A closer look at Biogen's (NASDAQ:BIIB) most exciting asset recently caught the attention of the wider public, while Gilead Sciences' (NASDAQ:GILD) hepatitis C virus (HCV) treatment sales have been sliding. Both have provided enormous returns to their long-term investors over the years, but investors want to know which blue chip biotech stock is most attractive now.
To answer, we'll look compare the two on a handful of metrics, beginning with their recent performance.
Ups and downs
In the first half, Biogen's total revenue rose 9.2% compared to the previous-year period to $5.62 billion. The company expects its top line to reach at least $11.2 billion this year, which would beat its annual revenue record of $10.76 billion set last year by about 4.1%.
Gilead Sciences, on the other hand, saw its top line contract slightly. Sales of its HCV antivirals fell 12.4% to about $8.28 billion, dragging total first-half product sales 1.3% lower than the previous year period to $15.3 billion.
Hands down, Biogen's most exciting asset at the moment is its Alzheimer's disease candidate, aducanumab. It's currently in phase 3 trials designed to support an application, and a closer look at earlier data is somewhat mixed, but extremely encouraging.
The cause of Alzheimer's disease is still a matter of debate, although most investigators agree that buildup of amyloid beta plays a key role, and aducanumab appears to do a great job of removing it. In a phase 1 study with 165 patients broken into five groups that received either a placebo, or one of four increasing doses, positron emission tomography imaging at 52 weeks shows a dose dependant reduction of amyloid beta in patients' brains that looks like a flight of stairs descending from the placebo group down to the group receiving the highest dose.

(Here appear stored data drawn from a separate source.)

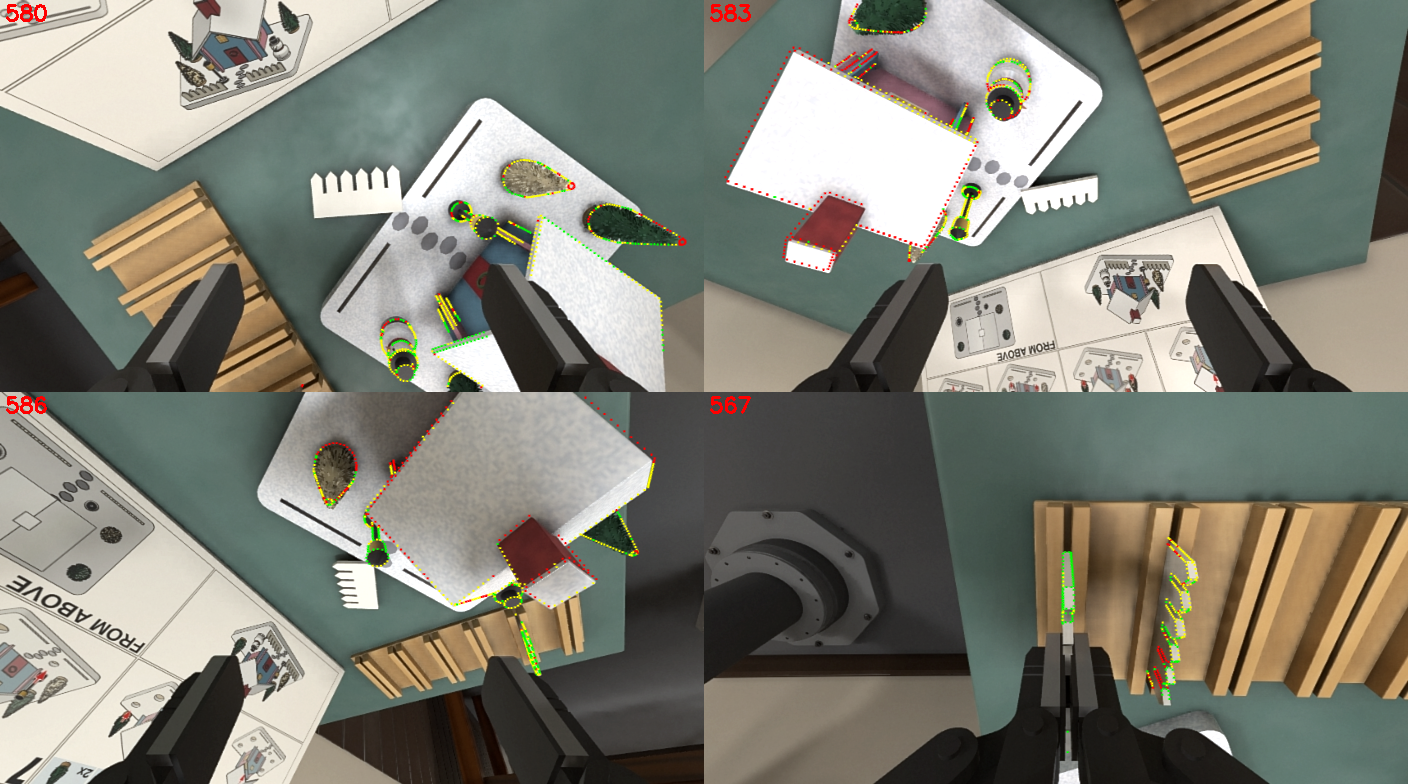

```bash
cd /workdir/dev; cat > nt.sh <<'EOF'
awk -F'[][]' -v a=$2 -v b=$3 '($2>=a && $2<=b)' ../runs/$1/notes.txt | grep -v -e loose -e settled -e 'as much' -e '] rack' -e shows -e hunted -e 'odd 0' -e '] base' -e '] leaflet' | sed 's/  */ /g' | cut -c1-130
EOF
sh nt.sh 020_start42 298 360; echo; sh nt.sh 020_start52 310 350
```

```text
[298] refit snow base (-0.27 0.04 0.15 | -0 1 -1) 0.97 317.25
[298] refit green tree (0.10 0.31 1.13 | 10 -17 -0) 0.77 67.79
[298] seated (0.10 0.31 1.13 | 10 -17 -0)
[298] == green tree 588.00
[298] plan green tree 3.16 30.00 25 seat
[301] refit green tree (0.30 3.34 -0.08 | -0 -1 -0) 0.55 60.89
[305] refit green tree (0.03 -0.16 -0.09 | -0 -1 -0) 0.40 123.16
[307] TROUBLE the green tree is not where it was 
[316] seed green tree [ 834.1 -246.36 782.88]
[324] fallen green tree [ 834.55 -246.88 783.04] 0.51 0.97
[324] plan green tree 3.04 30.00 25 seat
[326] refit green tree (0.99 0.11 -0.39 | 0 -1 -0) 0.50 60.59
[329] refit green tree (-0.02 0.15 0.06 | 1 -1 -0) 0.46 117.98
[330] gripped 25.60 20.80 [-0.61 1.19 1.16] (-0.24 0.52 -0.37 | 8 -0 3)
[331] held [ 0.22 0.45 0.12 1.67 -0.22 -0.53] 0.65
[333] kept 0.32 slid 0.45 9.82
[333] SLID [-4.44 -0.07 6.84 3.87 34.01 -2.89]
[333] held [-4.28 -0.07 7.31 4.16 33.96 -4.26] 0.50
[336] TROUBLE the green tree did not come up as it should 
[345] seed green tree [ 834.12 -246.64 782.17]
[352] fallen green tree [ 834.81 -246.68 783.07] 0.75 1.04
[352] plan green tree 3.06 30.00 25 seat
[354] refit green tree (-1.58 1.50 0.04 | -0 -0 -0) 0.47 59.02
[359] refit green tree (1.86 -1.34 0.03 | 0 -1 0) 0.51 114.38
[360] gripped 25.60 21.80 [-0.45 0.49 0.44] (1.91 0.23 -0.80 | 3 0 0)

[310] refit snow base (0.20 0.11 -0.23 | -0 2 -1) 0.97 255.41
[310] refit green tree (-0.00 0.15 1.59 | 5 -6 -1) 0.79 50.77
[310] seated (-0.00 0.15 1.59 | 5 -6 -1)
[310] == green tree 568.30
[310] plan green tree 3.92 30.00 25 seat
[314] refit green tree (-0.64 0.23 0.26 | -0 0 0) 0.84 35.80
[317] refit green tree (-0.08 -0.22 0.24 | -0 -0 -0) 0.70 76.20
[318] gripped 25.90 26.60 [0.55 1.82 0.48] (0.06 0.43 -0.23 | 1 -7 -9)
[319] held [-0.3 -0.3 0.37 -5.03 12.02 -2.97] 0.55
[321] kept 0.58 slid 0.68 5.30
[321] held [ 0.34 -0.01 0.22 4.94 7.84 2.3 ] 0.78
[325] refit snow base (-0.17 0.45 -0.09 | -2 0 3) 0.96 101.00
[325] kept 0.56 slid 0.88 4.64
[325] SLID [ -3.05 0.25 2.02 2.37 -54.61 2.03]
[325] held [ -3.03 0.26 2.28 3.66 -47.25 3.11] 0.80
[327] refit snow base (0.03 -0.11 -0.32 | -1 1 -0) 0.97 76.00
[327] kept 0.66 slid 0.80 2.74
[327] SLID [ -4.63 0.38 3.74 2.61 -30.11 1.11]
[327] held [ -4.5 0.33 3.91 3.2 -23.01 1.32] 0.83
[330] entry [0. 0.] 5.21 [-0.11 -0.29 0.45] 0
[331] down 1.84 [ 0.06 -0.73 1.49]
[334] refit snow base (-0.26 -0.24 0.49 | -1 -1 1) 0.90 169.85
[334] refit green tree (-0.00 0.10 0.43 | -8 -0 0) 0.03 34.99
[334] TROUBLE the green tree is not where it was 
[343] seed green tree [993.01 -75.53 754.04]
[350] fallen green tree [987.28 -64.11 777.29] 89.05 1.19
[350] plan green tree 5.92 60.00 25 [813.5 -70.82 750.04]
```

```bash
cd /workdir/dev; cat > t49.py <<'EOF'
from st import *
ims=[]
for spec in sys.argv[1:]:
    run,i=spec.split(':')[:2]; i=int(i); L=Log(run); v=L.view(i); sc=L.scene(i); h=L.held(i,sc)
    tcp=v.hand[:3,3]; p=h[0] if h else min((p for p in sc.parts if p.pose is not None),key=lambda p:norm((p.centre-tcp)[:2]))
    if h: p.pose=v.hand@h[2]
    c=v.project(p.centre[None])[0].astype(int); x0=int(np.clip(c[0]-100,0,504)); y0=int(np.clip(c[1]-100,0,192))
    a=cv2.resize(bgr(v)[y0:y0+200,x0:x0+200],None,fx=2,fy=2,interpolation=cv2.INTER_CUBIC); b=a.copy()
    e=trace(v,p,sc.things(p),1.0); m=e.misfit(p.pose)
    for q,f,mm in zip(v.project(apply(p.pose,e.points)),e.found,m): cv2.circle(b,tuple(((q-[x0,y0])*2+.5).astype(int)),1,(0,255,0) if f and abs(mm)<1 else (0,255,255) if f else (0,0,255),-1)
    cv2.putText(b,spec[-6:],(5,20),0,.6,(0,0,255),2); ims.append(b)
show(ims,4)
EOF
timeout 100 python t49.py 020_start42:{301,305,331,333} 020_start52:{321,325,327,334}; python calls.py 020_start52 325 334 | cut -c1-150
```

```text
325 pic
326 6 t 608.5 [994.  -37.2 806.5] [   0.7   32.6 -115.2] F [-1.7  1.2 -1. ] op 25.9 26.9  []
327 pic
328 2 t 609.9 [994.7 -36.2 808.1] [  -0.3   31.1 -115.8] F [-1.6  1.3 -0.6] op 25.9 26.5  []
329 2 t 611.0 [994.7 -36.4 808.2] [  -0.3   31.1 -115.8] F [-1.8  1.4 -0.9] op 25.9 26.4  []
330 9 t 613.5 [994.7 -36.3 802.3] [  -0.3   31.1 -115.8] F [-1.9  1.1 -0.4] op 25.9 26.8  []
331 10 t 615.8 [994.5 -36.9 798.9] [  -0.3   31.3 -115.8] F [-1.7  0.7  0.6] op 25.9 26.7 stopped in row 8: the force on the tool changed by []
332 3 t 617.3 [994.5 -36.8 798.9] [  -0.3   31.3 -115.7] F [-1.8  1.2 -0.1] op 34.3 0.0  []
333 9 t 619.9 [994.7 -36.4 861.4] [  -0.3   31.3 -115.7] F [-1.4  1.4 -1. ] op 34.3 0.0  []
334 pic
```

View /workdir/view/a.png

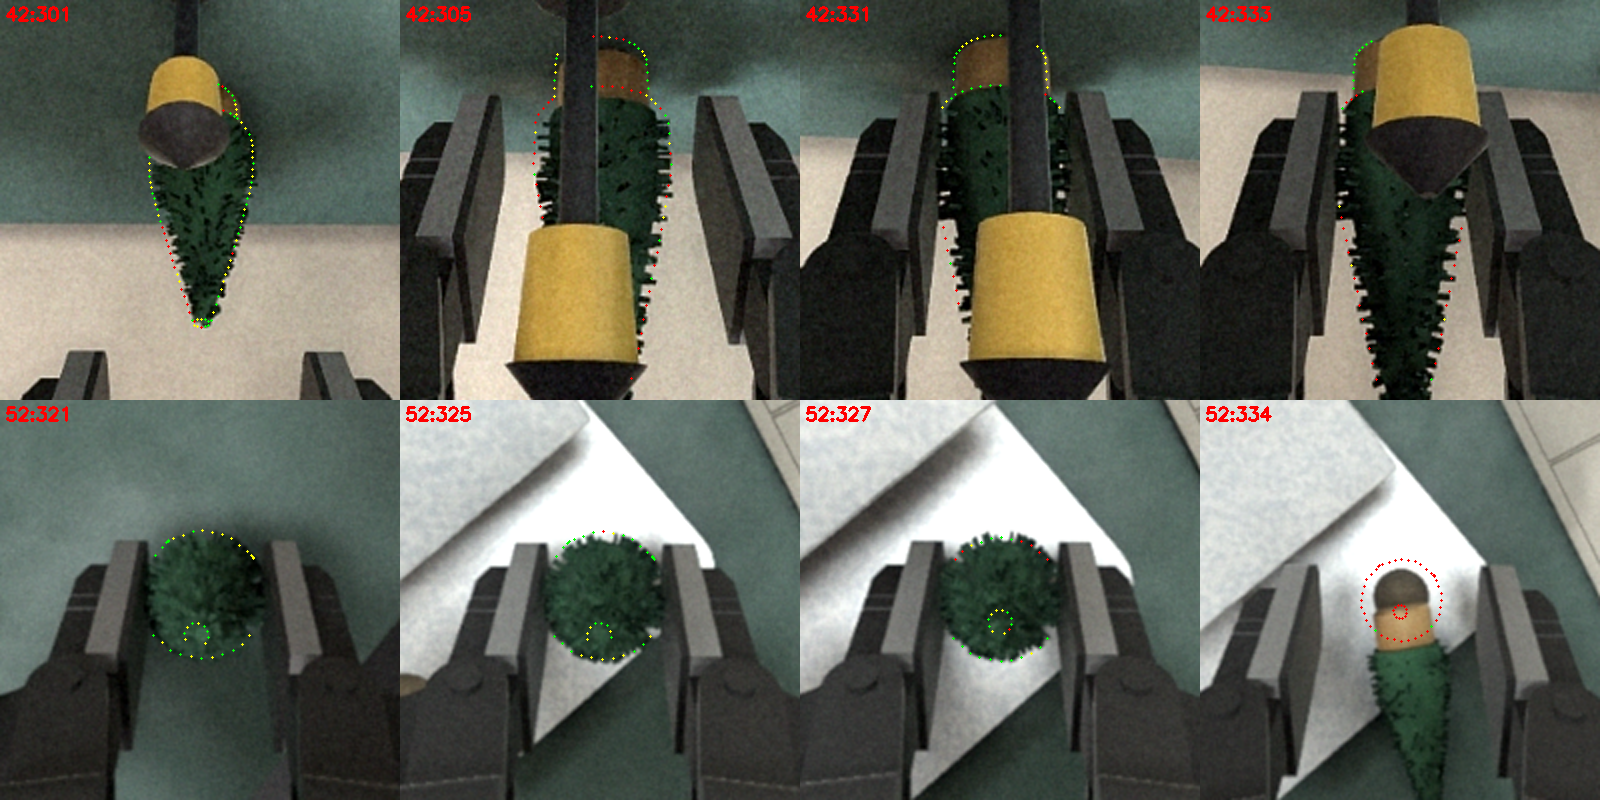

More importantly, the patients' scores on the clinical dementia rating sum of boxes (CDR-SB) test at 52 weeks also shows a similar staircase-like improvement with increasing dosage. Earlier, results from the mini-mental state exam (another dementia rating test) were out of whack. Patients receiving 3 mg and 10 mg dosages showed a significant improvement over the placebo group, but the improvement among patients receiving a 6 mg dosage wasn't strong enough to be considered significant.
Biogen shareholders will be glad to know that the main goal of the 2,700-patient phase 3 program is improvement on the CDR-SB test at 78 weeks, with mini-mental state exam improvement relegated to secondary endpoint status. If CDR-SB results from the smaller trial are repeated in the larger population at the expected data readout expected around February 2020, Biogen stock will soar.
Gilead Sciences has been expanding its clinical stage pipeline with promising candidates, but I think its most important asset launched near the end of the second quarter. There are about 3.5 million Americans and about 180 million people worldwide infected with one of six strains of hepatitis C, and Gilead's Epclusa is the only pill approved to treat them all.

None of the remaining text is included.